As you are going about your morning barn chores, you hear coughing from inside one of the stalls. Peering over the stall door, you see that your horse appears listless and has been just picking at his hay as he intermittently expels a deep, dry cough. You check his rectal temperature to find that he has a fever. That coupled with an obvious nasal discharge has you calling your vet. A thorough veterinary exam and diagnostic testing from secretions your vet gathered using a nasopharyngeal swab confirms that your horse is stricken with equine influenza virus (EIV).
Equine influenza virus is one of the most common infectious respiratory diseases of horses. It has a significant impact on not just you as a casual or competitive rider, but also on the equine industry. While human influenza cases have an option of using products such as Tami-Flu to slow progression of an influenza infection, such respiratory anti-viral medications are not available to horses. Instead, we depend entirely on vaccination and excellent biosecurity practices to prevent infection in the first place.
What vaccination does is stimulate production of antibodies that block attachment of hemagglutinin (HA) protein that would otherwise bind to cell receptors to create infection; high enough levels of specific antibodies conferred through vaccination are able to neutralize the influenza virus against cell invasion. This sounds simple in theory, but the challenges come because many viruses, and especially influenza, are able to mutate or experience antigenic drift that adversely impacts vaccine efficacy. Such modifications in HA make virus less recognizable by those specific antibodies.
Influenza A, and specifically H3N8, is the culprit in equine infections. The reservoir for infection is birds, and in particular waterfowl such as ducks. The birds spread it via the oral-fecal route, then bird migration brings it to other geographic areas, and especially to local poultry. However, this virus can jump species, namely to man, swine and horses. Historically, two influenza viral lineages have been of concern—H7N7 and H3N8. Fortunately, H7N7 might be extinct, thus is no longer a problem. Therefore, the only strain that needs to be included in equine vaccines is H3N8.
Originally identified in Florida in 1963, H3N8 is now responsible for worldwide outbreaks with the exception of Iceland and New Zealand. The issue is that this virus is highly contagious and can cause explosive outbreaks in naive, susceptible populations, which is extremely disruptive to the equine industry. Shows get cancelled, horses are laid up, with the result that there is an economic impact in addition to the emotional one of having a sick horse. One such major outbreak in susceptible horses occurred in Australia in 2007, affecting up to 100,000 horses. (That country had a naive population when it came to influenza; the virus wasn't normally circulating in the horses.)

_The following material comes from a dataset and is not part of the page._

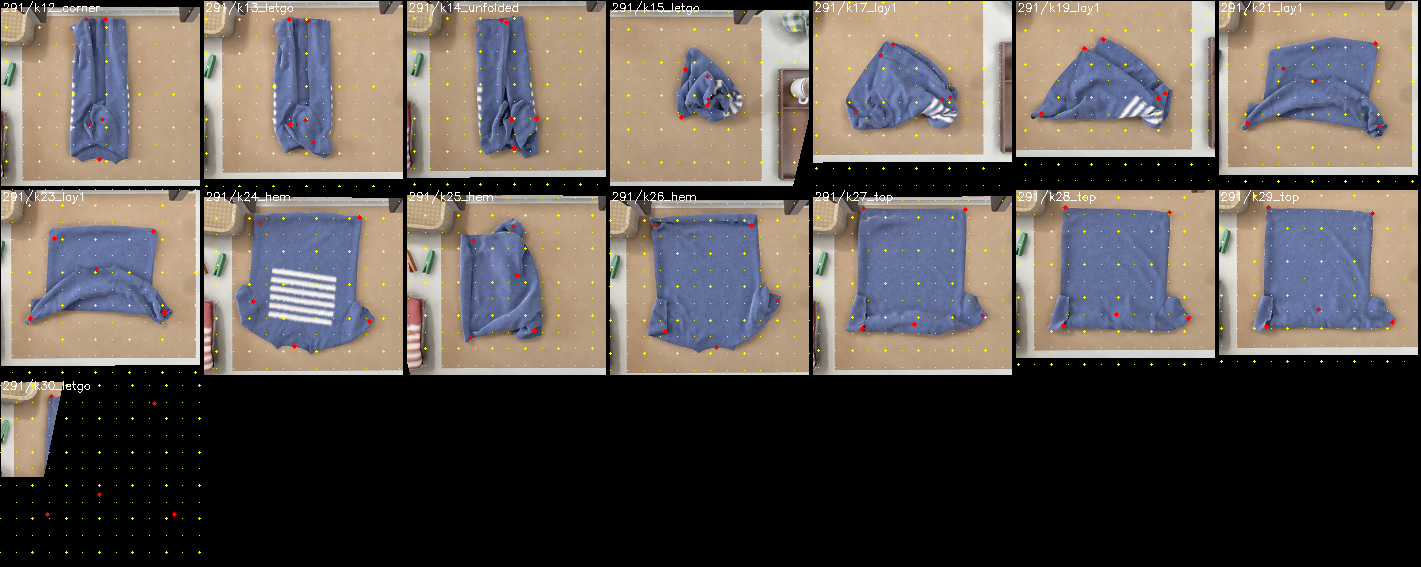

The mobility of horses and the tendency of the influenza virus to mutate negatively affects efficacy of vaccines.
An important point is that even vaccinated horses that show no clinical signs are able to shed virus!
Another critical point to know as a horse owner is that congregation of horses at equestrian events increases the potential risk for exposure. Then those exposed horses disperse to various geographic areas, potentially taking virus with them to susceptible horses on the farm.
That is why it is so important to practice the concept of herd immunity that calls for immunization of all horses on a property regardless of their activity levels or travel experiences.